Comme nous l'avons tous appris au cours de notre scolarité, l'homme est un mammifère omnivore, c'est à dire qu'il est capable de se nourrir indifféremment de tous types d'aliments : végétaux, chaires animales, céréales, ... et même d'insectes dans certaines cultures ! Cette alimentation on ne peut plus opportuniste lui a donné le pouvoir d'adaptation suffisant pour survivre dans de nombreuses conditions.

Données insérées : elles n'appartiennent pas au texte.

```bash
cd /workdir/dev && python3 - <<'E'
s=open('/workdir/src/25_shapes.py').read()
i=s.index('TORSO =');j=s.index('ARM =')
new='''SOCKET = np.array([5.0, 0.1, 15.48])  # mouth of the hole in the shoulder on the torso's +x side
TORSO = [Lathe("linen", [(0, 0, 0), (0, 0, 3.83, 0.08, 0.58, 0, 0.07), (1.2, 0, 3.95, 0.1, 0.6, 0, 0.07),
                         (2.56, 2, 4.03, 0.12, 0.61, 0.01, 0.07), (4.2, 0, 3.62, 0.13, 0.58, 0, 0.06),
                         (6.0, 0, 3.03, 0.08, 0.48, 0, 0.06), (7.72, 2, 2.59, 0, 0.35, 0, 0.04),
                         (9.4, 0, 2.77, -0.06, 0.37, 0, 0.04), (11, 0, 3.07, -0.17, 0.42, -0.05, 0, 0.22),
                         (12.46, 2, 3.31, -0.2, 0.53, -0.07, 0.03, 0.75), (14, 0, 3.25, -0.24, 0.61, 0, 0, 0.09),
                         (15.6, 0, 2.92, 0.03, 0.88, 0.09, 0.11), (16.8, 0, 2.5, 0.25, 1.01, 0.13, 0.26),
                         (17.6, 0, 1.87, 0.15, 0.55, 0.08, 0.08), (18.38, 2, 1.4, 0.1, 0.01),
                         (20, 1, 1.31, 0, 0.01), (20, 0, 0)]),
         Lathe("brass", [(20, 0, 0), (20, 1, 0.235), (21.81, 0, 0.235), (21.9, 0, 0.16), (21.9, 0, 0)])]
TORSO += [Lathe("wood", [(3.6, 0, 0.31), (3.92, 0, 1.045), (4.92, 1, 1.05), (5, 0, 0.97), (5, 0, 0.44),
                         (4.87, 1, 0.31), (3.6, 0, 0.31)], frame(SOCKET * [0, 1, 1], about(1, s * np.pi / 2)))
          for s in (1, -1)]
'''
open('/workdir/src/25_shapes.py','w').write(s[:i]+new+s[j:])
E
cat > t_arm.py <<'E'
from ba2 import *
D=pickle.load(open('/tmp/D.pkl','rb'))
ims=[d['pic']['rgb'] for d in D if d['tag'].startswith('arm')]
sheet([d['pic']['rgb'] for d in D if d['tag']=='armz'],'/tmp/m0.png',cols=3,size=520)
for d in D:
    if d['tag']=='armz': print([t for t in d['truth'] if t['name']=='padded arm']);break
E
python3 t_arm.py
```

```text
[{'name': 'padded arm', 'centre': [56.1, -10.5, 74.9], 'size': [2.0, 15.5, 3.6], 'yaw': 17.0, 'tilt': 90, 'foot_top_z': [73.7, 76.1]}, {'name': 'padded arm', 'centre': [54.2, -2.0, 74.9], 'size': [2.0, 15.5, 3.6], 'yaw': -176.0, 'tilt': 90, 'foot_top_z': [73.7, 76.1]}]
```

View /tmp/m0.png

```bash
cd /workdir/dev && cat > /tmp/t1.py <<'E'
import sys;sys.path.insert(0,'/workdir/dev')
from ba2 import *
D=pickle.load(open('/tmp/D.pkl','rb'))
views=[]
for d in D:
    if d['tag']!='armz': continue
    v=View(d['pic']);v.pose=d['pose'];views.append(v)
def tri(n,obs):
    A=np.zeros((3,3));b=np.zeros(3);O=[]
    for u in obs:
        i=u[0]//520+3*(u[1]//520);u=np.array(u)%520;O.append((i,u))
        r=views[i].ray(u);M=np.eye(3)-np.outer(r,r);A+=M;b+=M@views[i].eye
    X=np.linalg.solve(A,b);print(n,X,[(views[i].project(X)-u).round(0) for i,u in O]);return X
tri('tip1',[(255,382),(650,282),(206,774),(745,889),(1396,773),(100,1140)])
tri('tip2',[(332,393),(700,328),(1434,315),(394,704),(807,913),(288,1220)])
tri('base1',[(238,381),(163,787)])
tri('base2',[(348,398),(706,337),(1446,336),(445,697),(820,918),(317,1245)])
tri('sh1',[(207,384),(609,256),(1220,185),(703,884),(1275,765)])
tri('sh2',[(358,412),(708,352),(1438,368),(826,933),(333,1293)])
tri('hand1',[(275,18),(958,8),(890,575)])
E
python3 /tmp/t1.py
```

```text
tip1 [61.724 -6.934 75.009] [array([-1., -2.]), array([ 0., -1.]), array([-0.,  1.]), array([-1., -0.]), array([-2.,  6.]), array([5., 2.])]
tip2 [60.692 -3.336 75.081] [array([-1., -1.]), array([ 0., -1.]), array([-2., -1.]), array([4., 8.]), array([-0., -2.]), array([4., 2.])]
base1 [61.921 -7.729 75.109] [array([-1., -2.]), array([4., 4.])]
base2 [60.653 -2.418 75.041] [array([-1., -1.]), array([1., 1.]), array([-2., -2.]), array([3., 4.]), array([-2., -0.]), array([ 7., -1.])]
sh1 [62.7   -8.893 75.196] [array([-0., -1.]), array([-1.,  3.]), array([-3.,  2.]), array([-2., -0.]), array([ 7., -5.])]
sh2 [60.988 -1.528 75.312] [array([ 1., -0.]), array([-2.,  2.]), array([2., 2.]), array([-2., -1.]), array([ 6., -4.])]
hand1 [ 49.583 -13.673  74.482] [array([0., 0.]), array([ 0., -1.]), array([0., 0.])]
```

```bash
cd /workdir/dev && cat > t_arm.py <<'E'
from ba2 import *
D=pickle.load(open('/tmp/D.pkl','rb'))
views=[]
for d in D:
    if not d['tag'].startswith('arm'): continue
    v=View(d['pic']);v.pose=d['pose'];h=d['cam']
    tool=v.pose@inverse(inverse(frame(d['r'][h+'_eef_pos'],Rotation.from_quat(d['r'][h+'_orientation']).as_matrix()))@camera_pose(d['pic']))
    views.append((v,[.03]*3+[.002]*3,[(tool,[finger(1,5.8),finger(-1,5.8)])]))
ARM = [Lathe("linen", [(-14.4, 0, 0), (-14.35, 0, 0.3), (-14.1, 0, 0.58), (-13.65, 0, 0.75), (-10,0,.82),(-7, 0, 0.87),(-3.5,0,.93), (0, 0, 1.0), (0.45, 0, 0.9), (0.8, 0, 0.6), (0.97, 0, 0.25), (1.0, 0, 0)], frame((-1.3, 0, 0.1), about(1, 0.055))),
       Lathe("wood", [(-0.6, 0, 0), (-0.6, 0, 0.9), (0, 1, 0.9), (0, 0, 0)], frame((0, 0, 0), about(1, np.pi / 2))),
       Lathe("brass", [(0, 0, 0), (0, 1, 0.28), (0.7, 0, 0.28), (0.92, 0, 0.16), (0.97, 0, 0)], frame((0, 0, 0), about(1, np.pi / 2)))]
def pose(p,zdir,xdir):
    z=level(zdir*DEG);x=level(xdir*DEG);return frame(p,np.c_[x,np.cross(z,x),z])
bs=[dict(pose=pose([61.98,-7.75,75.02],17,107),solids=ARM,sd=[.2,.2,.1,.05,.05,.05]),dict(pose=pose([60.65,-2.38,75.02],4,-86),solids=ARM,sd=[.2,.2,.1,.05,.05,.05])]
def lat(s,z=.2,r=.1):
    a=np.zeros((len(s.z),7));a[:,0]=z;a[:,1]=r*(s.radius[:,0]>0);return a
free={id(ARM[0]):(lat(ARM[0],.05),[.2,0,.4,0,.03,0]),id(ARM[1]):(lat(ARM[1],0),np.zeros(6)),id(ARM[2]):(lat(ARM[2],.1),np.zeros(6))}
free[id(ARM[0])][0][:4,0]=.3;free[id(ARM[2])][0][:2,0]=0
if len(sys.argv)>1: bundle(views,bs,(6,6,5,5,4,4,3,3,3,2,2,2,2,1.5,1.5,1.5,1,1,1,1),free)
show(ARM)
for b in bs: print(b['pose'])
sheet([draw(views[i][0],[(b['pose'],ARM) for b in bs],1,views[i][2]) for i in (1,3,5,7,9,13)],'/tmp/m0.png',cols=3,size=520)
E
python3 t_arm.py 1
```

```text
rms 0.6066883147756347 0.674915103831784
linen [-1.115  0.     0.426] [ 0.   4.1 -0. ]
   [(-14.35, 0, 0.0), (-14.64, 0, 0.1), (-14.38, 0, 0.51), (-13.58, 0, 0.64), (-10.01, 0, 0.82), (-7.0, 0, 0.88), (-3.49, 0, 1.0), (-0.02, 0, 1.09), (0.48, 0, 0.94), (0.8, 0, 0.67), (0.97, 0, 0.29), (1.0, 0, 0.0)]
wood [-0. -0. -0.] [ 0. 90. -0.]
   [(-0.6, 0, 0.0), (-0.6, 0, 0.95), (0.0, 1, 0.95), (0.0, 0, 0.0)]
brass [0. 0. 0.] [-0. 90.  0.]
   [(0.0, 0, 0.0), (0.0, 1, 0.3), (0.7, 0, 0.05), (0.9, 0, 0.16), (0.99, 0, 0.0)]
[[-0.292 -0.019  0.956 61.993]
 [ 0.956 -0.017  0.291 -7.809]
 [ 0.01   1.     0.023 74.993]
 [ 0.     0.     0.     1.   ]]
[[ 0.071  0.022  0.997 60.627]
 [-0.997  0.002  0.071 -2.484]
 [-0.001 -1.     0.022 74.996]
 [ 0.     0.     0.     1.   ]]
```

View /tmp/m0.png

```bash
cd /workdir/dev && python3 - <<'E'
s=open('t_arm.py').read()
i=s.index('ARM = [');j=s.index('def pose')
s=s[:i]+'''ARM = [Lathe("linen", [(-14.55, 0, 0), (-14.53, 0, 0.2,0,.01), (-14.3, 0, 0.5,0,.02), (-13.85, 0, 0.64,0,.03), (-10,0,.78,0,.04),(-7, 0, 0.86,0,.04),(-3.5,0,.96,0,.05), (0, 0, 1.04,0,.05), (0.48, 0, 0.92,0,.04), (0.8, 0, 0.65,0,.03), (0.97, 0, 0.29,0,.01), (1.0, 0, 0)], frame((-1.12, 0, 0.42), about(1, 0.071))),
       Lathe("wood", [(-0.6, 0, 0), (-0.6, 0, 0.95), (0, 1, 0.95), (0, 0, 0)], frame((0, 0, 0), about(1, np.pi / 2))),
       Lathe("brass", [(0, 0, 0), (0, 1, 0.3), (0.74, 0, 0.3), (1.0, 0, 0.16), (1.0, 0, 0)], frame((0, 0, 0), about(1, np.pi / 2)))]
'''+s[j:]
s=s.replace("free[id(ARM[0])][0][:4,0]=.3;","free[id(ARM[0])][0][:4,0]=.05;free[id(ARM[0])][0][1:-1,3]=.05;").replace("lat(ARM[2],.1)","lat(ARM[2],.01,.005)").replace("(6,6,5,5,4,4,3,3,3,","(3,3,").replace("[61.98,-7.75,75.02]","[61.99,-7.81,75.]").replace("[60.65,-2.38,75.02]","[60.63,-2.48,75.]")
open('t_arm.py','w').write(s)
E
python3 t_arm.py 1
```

Actuellement, face aux différentes crises sanitaires (« vaches folle », grippe aviaire, etc.) mais également à une prise de conscience générale quant aux mauvais traitements des animaux dans les centres d'élevage et d'abattage, nombreux sont ceux qui se posent la question de l'importance de la consommation de chairs animales au sein de notre alimentation.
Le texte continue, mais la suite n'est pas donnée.